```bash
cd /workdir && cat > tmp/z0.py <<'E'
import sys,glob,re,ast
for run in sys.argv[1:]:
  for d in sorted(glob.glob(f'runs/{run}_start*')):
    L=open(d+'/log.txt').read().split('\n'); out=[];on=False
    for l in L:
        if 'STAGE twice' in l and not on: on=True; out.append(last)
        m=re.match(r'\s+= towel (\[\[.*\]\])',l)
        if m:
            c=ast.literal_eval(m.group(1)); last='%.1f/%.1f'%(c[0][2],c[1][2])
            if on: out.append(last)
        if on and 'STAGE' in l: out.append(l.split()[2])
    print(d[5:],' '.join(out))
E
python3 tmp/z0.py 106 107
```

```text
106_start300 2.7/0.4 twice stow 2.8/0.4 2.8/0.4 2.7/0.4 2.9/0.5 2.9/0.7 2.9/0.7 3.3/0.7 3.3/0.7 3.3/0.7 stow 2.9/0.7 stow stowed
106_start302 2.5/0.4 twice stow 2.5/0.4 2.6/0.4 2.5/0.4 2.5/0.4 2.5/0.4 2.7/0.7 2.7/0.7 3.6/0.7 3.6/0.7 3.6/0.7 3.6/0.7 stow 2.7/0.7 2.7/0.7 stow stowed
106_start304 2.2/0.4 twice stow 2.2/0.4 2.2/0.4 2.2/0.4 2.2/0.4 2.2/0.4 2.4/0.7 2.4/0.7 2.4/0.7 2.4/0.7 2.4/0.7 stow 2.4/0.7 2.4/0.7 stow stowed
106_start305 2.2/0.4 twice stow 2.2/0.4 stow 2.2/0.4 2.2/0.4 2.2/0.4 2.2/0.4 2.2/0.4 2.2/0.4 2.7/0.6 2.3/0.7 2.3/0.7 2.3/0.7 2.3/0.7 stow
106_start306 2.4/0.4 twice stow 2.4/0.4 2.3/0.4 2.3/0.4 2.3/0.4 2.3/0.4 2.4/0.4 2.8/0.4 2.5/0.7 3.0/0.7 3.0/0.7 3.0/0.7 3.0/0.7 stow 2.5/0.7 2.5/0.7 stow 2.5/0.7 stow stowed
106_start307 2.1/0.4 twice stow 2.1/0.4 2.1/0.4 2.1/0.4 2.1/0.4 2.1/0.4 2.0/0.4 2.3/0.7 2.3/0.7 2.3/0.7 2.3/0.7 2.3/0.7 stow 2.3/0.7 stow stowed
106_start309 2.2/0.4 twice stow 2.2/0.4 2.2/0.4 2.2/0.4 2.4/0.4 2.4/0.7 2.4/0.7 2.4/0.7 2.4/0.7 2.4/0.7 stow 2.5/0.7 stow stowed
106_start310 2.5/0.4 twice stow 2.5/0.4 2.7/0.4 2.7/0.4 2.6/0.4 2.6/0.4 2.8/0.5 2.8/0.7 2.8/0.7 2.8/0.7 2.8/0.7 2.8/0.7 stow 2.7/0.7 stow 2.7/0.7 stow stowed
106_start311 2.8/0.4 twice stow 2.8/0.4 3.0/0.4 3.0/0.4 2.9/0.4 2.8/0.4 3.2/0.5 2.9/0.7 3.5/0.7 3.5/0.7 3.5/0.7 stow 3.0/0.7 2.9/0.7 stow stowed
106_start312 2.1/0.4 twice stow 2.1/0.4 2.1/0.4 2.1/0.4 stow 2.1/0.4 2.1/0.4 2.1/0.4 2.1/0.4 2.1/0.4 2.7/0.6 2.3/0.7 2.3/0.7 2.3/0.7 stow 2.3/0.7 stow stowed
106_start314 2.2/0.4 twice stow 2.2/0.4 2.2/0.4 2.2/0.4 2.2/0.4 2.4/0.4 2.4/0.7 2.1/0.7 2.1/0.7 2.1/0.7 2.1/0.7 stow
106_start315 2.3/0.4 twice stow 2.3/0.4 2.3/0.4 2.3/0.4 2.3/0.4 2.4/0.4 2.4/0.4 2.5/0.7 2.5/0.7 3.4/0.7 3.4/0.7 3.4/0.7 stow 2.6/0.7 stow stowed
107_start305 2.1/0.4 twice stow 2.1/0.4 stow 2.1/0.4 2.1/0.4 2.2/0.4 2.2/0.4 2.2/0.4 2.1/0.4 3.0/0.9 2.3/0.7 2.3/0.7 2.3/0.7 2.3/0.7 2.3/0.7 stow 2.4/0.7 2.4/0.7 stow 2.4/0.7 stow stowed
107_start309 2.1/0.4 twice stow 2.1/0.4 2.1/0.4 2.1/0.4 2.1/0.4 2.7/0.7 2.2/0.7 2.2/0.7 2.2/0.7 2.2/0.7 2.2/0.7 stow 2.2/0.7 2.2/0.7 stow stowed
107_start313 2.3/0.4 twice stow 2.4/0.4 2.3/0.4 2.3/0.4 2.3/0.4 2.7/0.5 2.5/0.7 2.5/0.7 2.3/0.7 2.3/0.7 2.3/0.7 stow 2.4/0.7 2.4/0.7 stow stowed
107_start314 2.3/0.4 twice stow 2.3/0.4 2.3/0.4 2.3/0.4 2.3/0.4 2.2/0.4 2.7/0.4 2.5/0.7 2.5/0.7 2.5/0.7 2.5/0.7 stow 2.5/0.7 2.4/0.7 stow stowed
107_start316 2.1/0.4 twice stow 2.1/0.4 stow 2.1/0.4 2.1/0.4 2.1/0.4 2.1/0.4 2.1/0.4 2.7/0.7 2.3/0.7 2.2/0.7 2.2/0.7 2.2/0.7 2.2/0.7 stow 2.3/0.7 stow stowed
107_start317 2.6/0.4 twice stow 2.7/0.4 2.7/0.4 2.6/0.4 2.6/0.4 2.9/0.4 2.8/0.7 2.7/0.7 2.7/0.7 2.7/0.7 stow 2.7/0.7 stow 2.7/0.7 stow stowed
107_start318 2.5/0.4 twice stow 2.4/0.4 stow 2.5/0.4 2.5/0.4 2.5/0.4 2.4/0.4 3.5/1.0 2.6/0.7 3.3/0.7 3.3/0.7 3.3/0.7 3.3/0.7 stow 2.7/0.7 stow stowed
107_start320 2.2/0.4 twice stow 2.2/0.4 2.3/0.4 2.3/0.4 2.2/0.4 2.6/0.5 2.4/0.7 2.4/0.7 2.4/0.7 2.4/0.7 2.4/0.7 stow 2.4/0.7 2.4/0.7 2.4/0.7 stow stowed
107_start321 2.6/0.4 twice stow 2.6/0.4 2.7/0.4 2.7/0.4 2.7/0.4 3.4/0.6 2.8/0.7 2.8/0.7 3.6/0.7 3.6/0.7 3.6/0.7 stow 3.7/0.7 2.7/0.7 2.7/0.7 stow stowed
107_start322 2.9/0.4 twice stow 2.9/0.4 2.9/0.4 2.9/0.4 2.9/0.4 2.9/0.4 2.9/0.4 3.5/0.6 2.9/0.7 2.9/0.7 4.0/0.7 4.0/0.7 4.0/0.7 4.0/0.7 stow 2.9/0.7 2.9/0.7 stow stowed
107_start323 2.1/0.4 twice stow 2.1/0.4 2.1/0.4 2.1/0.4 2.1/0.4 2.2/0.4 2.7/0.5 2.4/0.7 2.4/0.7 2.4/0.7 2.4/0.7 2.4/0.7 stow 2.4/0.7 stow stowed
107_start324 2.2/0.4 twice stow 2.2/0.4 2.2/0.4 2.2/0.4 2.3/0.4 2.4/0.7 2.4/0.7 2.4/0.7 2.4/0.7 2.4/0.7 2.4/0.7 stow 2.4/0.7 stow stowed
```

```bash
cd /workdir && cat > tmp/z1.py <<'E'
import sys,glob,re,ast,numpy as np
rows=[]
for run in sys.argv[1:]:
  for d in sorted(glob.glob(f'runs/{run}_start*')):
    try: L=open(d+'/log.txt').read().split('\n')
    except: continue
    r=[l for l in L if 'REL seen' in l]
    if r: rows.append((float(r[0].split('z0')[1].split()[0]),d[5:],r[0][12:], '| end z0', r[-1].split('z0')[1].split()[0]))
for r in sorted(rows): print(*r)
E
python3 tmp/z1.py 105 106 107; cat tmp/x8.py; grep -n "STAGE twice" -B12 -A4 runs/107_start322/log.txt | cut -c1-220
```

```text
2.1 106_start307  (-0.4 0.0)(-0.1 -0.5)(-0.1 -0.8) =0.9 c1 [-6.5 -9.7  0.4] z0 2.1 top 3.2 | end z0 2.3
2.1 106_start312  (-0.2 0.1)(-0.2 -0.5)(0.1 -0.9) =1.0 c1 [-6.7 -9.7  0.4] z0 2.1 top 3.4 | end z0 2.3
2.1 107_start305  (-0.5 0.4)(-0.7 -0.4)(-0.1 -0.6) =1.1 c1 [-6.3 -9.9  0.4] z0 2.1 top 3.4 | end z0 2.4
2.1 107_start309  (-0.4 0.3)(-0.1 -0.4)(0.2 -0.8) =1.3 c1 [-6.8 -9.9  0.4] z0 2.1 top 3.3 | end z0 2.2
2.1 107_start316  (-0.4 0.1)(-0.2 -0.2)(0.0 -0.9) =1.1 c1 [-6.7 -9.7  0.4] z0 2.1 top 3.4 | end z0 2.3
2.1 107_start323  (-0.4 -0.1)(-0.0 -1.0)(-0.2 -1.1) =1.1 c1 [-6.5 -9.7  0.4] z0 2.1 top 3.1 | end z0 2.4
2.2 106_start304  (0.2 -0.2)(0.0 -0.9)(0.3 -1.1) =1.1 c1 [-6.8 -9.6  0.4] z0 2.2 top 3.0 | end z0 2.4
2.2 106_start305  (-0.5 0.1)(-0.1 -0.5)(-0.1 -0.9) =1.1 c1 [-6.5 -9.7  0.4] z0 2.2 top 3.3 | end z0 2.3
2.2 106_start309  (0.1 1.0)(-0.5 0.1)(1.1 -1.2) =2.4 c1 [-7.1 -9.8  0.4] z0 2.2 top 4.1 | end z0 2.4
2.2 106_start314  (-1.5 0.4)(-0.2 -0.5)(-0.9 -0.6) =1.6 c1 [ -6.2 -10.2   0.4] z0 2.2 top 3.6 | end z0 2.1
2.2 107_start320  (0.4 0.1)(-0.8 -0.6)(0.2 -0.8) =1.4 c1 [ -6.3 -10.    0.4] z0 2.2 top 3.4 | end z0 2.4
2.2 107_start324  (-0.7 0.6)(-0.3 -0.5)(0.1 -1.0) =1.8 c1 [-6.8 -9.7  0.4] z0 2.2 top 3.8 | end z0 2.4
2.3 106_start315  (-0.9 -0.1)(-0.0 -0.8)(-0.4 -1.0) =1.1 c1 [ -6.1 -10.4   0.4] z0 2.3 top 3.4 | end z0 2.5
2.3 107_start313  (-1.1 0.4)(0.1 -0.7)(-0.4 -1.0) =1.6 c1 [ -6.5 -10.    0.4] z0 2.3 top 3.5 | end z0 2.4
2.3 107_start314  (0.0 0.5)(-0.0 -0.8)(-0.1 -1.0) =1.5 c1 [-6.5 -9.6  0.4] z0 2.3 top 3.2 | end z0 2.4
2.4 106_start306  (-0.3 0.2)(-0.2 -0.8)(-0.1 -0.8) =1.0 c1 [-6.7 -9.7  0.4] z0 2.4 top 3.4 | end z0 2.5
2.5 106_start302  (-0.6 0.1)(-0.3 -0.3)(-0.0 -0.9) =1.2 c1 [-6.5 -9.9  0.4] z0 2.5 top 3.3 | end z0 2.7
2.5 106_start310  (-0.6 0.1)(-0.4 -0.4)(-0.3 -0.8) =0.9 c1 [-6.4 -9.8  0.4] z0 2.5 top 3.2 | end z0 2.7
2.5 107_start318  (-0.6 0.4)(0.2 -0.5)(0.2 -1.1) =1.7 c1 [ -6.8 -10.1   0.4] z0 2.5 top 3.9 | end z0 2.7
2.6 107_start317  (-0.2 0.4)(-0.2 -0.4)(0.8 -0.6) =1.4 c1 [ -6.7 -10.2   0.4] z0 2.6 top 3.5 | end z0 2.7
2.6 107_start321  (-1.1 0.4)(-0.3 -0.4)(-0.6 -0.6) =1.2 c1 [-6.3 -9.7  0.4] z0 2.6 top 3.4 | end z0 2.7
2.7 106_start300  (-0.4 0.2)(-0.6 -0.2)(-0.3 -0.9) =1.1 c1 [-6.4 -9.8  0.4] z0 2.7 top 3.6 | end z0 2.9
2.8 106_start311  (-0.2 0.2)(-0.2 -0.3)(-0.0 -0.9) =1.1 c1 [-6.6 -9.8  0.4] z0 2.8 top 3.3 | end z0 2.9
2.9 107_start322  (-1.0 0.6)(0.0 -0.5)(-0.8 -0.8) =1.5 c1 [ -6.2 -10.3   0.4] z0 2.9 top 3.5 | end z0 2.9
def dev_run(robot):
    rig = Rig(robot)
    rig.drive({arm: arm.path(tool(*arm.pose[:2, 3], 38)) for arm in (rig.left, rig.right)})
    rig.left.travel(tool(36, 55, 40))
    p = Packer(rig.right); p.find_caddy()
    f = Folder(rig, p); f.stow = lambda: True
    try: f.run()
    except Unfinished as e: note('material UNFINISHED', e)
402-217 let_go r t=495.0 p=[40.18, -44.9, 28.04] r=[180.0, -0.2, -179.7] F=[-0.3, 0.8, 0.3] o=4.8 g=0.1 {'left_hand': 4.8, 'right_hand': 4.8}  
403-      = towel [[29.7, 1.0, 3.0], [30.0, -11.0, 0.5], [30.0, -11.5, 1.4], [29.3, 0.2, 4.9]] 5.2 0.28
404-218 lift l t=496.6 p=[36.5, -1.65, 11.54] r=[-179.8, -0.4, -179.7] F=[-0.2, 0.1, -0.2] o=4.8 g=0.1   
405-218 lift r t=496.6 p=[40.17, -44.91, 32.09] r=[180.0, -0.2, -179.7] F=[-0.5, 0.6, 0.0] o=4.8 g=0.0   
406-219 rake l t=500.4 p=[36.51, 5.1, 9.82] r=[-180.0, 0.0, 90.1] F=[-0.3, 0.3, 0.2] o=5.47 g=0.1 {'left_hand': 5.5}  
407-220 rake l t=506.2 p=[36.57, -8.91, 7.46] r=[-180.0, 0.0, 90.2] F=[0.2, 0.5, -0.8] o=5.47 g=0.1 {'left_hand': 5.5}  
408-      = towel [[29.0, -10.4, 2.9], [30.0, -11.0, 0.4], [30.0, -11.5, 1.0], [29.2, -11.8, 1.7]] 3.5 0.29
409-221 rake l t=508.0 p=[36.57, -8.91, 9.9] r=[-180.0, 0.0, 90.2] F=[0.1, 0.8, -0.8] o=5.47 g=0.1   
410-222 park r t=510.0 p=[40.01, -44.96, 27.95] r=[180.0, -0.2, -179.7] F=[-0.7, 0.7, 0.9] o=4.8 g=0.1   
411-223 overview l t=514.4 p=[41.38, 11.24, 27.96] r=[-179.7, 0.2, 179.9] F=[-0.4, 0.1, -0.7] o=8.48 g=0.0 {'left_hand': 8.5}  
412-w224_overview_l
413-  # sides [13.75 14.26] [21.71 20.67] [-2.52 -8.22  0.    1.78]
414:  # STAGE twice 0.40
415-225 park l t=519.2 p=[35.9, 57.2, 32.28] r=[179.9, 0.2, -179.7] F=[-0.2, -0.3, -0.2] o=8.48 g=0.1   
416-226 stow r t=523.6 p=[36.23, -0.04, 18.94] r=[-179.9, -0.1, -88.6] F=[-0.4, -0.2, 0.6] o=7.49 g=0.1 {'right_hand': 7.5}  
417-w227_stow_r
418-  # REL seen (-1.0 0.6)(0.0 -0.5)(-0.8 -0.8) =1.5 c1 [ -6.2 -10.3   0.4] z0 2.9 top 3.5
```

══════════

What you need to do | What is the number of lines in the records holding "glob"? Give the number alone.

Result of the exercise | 4